La quarta è inerente la circolarità e la teoria del caos. E qui darti indicazioni è difficile perché sta tutto in quel labirinto complesso che è il mio modo di pensare (come in tutti i modi di pensare suppongo): Aristeo determina la morte di Orfeo (con il suo folle gesto) e la sua rinascita (con i suoi racconti e le loro conseguenze), Orfeo determina l’inizio del peregrinare di Aristeo e la sua fine. Aglaonice (non a caso letterariamente esistente solo nella storia di Orfeo) ama fino a odiare e torna ad amare, inconsapevole. E nell’oscillare tra i due sentimenti compie la sua intera parabola.
La quinta (l’ultima, stai tranquillo) tocca l’assoluta impossibilità di far coincidere i profili soggettivi e oggettivi di una storia. Questo vale per tutto. Per la nostra vita come per questo racconto. Ho provato a rafforzare il concetto con i vari ritorni dagli inferi.
Direi che non ci sono altre cose da aggiungere. Tutto quello che volevo dire sta dentro. Le cose che ritenevo giusto spiegare (solo per evitare fraintendimenti. Ma anche questo fa parte del gioco. Riuscirai comunque a fraintendermi facilmente) le ho fatte spiegare dai miei personaggi.
Niente altro, quindi
Invitarti a leggere. Ecco.
Questo posso farlo. Lo so che non è una lettura facile. Ma almeno potrai rimandare il giorno in cui sarai costretto ad ammettere: quel libro non sono riuscito a finirlo.

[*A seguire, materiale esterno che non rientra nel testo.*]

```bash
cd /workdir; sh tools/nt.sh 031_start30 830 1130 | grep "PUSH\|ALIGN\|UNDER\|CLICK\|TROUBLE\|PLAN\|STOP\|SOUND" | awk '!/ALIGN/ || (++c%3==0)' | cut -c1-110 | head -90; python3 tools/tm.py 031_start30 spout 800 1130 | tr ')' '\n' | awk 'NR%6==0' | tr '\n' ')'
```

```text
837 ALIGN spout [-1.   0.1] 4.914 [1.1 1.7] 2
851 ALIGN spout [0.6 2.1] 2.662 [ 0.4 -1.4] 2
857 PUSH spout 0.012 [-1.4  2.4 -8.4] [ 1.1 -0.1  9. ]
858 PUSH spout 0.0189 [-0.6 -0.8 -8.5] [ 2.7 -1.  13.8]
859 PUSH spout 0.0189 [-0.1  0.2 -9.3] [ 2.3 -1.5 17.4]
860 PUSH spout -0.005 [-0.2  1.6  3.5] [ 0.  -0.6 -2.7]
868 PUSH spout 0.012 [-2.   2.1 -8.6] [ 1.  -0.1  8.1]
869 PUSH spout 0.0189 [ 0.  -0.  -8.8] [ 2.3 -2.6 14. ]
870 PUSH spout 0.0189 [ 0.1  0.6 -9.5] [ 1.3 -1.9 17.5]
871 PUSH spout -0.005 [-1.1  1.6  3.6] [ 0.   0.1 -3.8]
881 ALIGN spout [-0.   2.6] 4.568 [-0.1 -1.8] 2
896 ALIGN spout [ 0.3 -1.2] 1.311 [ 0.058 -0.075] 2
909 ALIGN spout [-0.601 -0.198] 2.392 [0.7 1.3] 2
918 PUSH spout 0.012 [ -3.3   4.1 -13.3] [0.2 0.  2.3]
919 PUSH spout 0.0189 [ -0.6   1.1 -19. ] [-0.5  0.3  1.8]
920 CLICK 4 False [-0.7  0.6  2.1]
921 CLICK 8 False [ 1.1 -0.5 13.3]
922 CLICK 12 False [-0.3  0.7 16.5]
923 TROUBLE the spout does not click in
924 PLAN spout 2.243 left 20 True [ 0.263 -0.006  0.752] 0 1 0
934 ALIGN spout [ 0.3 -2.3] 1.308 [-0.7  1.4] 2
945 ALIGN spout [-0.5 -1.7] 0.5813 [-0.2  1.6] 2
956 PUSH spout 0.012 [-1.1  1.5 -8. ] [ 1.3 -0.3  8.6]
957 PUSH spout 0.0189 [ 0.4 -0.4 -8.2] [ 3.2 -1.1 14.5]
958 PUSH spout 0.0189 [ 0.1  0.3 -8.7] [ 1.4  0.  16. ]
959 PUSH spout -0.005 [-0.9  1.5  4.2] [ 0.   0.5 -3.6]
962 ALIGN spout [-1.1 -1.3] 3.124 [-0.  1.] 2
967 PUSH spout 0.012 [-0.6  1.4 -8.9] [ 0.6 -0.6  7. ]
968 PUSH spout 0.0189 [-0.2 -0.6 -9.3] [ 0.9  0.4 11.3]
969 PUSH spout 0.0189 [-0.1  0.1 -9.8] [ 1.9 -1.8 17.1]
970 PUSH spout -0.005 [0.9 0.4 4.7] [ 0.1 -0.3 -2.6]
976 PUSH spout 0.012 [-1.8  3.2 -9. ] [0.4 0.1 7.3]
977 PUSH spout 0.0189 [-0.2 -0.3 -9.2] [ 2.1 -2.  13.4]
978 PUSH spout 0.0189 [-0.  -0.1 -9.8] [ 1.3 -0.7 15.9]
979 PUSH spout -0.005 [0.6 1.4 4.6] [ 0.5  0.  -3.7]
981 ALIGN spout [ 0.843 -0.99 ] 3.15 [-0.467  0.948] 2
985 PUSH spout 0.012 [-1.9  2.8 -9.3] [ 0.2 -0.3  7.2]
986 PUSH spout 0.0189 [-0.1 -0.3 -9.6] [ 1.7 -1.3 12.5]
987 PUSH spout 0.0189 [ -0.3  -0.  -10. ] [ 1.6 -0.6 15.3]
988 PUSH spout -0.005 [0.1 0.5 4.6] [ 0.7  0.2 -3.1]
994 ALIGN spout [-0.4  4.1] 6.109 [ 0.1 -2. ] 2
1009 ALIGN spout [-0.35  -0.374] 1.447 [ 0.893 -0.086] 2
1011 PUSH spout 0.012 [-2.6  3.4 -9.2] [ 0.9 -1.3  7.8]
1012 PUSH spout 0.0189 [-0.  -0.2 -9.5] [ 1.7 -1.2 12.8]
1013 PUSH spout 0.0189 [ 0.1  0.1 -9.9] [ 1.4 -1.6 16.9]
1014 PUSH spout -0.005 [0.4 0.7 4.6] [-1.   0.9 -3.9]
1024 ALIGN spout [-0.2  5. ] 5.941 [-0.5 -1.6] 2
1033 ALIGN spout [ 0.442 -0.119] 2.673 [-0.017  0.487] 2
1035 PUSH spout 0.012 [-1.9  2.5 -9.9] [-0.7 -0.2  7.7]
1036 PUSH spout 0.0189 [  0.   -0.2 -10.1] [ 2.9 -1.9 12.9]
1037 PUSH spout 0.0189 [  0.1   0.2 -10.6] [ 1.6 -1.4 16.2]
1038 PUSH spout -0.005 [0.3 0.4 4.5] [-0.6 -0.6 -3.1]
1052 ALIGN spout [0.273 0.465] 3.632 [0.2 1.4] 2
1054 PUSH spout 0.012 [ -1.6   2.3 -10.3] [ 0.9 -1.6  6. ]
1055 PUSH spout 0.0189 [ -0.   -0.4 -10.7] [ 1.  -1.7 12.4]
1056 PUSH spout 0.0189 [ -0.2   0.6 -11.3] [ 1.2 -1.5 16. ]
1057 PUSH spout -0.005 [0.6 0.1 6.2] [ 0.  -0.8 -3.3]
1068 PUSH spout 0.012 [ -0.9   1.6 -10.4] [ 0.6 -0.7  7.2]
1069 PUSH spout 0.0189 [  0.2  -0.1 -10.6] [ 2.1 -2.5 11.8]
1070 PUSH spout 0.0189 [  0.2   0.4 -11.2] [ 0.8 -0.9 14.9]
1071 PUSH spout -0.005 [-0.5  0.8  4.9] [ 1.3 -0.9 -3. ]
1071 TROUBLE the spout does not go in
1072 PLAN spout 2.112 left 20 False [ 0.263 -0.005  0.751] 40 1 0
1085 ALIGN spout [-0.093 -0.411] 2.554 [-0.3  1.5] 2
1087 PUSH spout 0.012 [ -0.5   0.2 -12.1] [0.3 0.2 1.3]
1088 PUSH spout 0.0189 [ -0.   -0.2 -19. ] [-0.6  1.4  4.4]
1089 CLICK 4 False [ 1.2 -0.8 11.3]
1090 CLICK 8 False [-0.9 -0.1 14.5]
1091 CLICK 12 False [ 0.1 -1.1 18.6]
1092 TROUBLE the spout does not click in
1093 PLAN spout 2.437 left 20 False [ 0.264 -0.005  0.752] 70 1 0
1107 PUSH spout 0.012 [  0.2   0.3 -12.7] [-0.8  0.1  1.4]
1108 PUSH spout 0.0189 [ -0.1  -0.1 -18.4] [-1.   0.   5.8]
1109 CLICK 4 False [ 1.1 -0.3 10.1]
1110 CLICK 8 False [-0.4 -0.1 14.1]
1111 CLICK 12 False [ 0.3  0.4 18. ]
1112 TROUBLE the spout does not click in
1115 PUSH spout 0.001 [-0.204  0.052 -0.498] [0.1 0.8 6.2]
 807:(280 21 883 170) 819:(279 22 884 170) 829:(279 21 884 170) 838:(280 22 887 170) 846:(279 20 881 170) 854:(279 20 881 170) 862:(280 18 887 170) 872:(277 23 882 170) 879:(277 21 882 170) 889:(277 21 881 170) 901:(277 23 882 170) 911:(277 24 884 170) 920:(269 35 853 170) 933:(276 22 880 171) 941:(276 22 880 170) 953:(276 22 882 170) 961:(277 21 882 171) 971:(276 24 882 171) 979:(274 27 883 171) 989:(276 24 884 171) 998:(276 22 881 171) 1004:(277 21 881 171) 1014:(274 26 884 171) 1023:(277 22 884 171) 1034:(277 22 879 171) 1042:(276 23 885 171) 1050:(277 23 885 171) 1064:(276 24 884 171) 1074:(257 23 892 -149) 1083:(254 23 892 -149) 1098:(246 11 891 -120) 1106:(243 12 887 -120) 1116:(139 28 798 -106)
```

Tornando indietro a poche ore dopo l’ultima volta in cui ho parlato con Alberto. Quindi ad adesso. Che è posteriore all’adesso di prima.
“Sì. Mi ha convinto abbastanza.”
“Davvero? – rispondo simulando appena un po’ di sorpresa. - In effetti credo sia buono.”
“Però…”
Questo me lo aspettavo. C’è sempre un però quando parlo con Alberto. Ma questa volta lo frego. Perché lui non si immagina nemmeno che ho già deciso di proseguire il racconto. Potrei evitargli tutta la fatica di espormi i suoi dubbi e propinargli subito il seguito. Ma vederlo annaspare in questa discussione, dopo le sette birre che ci siamo bevuti nel frattempo, è divertente. E io ho bisogno di una pausa.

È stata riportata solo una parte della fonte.